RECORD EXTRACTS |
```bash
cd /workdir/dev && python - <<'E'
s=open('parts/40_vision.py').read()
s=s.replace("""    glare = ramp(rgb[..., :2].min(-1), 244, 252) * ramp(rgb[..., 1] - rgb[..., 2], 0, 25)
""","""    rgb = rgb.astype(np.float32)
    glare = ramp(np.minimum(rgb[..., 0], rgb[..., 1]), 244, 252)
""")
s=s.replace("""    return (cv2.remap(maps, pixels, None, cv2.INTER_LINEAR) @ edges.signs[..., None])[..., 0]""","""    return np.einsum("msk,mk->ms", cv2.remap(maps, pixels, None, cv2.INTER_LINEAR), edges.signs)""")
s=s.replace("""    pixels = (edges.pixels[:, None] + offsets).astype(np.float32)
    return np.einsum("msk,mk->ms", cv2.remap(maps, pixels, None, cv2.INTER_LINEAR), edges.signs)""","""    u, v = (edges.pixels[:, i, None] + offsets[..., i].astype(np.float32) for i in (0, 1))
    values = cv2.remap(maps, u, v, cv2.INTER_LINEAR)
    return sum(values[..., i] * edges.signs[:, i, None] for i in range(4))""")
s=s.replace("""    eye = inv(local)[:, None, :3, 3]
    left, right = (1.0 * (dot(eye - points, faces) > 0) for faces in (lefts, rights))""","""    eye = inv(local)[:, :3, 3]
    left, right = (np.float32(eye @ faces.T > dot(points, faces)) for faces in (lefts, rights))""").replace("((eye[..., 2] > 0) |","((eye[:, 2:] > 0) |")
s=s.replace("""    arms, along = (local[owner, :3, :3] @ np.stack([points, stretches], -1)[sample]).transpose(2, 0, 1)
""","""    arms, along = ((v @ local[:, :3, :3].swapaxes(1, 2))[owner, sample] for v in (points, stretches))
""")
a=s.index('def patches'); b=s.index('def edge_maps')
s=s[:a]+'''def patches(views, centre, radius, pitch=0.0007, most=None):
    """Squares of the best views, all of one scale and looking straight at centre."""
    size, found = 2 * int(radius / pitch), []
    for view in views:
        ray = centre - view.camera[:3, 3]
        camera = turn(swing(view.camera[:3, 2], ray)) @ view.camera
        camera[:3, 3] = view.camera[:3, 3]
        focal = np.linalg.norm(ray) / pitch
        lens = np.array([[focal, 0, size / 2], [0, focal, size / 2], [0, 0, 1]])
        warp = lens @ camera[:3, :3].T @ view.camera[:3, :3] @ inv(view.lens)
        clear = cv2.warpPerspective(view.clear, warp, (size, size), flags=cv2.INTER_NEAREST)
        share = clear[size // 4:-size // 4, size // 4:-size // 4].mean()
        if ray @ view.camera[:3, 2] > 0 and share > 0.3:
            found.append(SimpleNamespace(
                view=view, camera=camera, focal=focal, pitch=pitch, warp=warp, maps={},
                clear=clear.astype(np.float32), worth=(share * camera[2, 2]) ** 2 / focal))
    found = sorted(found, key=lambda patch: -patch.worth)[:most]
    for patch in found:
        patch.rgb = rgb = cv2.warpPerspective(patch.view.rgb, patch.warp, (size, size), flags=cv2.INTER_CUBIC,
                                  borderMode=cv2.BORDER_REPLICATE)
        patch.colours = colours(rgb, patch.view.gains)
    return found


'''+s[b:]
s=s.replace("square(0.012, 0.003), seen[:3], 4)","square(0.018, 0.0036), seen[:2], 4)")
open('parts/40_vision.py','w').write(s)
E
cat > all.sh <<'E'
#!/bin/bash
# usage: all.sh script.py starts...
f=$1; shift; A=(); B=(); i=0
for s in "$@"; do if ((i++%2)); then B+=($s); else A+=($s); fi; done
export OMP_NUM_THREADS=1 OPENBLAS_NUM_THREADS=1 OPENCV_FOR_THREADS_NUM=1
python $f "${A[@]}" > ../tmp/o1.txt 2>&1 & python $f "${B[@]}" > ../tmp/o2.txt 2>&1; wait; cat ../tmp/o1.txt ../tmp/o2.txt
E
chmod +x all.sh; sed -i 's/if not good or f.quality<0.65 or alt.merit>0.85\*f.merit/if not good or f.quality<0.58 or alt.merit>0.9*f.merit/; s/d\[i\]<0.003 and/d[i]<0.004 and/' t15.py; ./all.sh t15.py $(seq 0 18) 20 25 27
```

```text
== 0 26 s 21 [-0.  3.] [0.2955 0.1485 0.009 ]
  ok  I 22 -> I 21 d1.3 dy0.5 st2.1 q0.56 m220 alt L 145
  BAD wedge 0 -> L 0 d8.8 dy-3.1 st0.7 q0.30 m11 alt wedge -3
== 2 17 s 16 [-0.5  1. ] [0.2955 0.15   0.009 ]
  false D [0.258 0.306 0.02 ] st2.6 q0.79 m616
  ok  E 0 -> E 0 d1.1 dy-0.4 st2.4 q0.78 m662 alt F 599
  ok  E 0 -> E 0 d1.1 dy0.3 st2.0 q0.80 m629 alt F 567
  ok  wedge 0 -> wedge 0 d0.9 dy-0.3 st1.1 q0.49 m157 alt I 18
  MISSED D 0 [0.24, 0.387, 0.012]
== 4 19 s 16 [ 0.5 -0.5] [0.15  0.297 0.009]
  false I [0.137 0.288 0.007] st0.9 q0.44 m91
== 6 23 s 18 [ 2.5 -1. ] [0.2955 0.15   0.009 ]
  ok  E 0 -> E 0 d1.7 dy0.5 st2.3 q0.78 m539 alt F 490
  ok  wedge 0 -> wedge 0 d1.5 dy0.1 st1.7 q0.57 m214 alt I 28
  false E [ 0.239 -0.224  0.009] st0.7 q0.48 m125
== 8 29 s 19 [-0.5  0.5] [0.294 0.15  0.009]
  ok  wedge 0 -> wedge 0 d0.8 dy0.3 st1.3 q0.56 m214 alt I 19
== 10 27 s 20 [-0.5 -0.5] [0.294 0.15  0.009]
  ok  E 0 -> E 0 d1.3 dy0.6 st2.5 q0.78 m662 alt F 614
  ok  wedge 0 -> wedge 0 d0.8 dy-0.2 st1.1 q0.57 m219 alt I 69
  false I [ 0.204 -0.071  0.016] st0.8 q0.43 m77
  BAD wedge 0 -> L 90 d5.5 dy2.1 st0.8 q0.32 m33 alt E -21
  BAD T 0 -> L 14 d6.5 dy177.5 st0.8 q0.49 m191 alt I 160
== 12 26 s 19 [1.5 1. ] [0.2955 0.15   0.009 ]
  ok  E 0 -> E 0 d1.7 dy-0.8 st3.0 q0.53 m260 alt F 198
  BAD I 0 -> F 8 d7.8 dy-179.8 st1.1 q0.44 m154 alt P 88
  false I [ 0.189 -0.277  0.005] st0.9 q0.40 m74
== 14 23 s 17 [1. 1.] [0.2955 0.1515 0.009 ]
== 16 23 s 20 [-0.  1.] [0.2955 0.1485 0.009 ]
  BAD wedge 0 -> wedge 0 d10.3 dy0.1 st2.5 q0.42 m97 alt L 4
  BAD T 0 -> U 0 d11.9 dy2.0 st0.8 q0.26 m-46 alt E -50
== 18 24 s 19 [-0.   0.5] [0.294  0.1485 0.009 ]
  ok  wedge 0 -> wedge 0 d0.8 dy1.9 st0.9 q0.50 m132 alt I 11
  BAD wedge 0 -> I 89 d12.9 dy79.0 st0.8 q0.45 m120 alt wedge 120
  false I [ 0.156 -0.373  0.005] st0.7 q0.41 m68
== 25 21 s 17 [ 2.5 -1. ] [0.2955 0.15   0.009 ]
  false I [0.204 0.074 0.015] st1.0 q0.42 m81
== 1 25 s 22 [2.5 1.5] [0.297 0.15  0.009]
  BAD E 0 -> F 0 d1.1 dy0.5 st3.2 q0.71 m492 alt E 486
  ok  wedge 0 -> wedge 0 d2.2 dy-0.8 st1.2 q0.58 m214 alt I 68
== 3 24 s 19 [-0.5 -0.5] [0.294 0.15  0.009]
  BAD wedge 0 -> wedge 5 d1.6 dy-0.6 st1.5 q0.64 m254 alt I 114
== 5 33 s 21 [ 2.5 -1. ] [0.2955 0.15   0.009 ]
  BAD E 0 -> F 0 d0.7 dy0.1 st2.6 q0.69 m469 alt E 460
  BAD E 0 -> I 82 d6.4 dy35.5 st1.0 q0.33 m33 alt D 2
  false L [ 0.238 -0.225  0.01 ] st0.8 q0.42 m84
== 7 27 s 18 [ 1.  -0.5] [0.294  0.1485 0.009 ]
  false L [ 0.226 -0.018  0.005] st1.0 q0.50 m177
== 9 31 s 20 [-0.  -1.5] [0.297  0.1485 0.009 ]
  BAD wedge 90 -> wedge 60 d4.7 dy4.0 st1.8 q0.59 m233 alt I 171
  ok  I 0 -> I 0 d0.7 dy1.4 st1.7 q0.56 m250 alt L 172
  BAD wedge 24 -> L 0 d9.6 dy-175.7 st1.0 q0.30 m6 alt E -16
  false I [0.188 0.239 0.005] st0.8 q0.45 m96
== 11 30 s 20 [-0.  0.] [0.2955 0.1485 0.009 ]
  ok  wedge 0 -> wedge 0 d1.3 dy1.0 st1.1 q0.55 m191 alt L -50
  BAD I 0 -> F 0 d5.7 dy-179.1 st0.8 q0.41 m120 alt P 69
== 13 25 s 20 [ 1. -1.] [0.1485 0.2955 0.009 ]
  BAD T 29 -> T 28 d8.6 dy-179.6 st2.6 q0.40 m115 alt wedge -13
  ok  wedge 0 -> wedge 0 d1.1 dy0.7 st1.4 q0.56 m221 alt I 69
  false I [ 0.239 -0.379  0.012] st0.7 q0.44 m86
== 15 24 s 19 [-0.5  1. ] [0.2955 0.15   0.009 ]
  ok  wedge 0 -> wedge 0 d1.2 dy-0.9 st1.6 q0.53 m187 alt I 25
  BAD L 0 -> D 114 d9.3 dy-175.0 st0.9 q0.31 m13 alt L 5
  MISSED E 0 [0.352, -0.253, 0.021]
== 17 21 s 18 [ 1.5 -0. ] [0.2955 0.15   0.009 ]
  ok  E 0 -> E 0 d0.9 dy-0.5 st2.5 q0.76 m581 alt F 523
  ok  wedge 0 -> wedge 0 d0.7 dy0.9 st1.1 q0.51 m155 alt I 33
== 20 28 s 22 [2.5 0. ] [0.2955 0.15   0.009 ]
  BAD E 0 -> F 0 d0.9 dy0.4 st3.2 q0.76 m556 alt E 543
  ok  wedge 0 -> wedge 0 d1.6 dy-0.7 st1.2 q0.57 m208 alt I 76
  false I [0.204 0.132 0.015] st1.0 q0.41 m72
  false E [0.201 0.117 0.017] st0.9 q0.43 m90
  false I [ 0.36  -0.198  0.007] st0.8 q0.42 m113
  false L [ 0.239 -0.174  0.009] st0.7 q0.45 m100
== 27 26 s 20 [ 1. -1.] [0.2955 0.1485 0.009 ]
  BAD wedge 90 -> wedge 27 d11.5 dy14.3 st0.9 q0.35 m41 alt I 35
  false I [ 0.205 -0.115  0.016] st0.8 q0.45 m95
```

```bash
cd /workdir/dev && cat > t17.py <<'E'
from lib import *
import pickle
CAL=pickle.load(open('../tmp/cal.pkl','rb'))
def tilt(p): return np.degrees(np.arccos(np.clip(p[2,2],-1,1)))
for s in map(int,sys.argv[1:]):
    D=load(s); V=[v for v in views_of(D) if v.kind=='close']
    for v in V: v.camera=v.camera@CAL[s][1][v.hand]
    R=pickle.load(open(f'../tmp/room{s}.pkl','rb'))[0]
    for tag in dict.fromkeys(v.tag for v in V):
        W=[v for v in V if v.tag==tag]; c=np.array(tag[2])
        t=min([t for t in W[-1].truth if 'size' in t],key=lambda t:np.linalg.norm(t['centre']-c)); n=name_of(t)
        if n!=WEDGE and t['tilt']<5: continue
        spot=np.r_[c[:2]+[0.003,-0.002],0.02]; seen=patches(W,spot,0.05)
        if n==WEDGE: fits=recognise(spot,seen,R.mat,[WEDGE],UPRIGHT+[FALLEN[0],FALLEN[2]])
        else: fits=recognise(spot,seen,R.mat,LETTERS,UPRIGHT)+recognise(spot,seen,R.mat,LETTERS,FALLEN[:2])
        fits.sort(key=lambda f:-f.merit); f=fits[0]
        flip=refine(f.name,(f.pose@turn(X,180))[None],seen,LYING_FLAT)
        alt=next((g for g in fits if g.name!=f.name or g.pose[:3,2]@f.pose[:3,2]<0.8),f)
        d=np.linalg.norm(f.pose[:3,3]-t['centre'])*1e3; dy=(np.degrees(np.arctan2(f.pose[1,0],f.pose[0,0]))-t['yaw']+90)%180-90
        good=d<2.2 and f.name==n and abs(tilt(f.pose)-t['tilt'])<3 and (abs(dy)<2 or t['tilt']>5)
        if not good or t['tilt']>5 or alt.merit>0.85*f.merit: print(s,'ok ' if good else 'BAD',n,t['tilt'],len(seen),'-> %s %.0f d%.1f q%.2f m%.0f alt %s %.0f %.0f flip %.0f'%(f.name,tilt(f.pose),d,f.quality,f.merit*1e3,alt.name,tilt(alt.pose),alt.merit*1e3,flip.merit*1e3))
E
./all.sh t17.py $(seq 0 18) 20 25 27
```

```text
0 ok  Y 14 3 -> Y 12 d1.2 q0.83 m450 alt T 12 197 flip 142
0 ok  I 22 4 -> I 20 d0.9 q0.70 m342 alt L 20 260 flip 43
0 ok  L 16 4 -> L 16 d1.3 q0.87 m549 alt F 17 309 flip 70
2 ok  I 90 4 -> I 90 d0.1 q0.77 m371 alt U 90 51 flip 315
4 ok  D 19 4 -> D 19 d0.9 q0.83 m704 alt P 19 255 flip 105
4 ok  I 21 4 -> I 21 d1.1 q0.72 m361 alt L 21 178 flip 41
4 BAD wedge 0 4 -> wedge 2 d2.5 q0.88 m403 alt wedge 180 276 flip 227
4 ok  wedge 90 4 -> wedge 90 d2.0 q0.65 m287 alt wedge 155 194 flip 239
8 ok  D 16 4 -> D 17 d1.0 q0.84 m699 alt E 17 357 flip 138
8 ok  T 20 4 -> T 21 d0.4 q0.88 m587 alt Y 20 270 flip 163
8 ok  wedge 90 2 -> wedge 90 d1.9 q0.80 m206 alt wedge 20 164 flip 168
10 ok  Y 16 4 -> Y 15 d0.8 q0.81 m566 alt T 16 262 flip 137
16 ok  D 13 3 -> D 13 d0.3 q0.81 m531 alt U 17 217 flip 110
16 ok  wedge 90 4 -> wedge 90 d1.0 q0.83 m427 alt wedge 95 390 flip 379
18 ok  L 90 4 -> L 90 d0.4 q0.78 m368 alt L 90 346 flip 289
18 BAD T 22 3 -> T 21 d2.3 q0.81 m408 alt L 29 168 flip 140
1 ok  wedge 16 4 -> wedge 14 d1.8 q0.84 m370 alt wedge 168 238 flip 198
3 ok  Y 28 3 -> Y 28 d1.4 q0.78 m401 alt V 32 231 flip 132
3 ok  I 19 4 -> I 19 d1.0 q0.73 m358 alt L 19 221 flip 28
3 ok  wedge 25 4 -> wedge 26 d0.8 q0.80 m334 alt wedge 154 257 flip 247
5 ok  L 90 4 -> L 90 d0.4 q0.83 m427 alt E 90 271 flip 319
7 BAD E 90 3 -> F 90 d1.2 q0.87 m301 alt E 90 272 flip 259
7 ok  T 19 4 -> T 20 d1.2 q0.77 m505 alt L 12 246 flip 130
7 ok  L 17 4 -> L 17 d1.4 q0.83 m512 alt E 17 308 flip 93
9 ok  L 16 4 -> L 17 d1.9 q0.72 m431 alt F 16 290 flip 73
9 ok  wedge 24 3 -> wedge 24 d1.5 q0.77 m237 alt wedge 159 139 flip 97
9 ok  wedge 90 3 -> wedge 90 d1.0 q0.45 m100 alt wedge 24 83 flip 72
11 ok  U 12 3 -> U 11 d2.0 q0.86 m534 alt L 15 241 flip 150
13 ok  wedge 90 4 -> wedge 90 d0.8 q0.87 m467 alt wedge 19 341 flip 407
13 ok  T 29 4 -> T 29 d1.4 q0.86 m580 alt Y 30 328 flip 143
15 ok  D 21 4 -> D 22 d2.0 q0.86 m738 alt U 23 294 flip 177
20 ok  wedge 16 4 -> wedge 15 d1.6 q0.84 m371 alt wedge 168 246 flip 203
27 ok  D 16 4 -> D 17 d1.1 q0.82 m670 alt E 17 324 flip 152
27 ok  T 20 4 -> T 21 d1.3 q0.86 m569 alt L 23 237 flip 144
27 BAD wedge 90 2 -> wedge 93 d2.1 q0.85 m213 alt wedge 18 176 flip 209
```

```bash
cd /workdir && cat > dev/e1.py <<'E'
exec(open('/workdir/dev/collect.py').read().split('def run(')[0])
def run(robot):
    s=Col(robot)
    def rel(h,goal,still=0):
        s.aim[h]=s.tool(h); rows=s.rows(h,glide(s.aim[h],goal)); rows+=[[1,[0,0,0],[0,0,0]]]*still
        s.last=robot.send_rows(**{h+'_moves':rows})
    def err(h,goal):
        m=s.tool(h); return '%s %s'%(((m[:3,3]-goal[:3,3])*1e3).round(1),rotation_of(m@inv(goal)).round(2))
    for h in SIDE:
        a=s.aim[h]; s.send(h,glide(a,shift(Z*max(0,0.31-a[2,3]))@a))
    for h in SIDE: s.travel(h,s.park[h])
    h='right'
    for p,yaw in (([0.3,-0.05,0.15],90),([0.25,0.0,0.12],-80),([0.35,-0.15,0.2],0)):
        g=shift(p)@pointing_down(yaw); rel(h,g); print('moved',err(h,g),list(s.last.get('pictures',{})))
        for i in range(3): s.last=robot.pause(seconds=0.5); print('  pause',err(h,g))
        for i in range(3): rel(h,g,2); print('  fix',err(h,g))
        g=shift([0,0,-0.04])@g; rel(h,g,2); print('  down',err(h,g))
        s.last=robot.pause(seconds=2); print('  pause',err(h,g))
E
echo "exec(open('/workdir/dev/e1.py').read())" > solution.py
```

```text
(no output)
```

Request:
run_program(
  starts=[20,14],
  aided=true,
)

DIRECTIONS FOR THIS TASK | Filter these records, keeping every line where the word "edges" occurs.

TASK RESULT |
s=s.replace("""    return (cv2.remap(maps, pixels, None, cv2.INTER_LINEAR) @ edges.signs[..., None])[..., 0]""","""    return np.einsum("msk,mk->ms", cv2.remap(maps, pixels, None, cv2.INTER_LINEAR), edges.signs)""")
s=s.replace("""    pixels = (edges.pixels[:, None] + offsets).astype(np.float32)
    return np.einsum("msk,mk->ms", cv2.remap(maps, pixels, None, cv2.INTER_LINEAR), edges.signs)""","""    u, v = (edges.pixels[:, i, None] + offsets[..., i].astype(np.float32) for i in (0, 1))
    return sum(values[..., i] * edges.signs[:, i, None] for i in range(4))""")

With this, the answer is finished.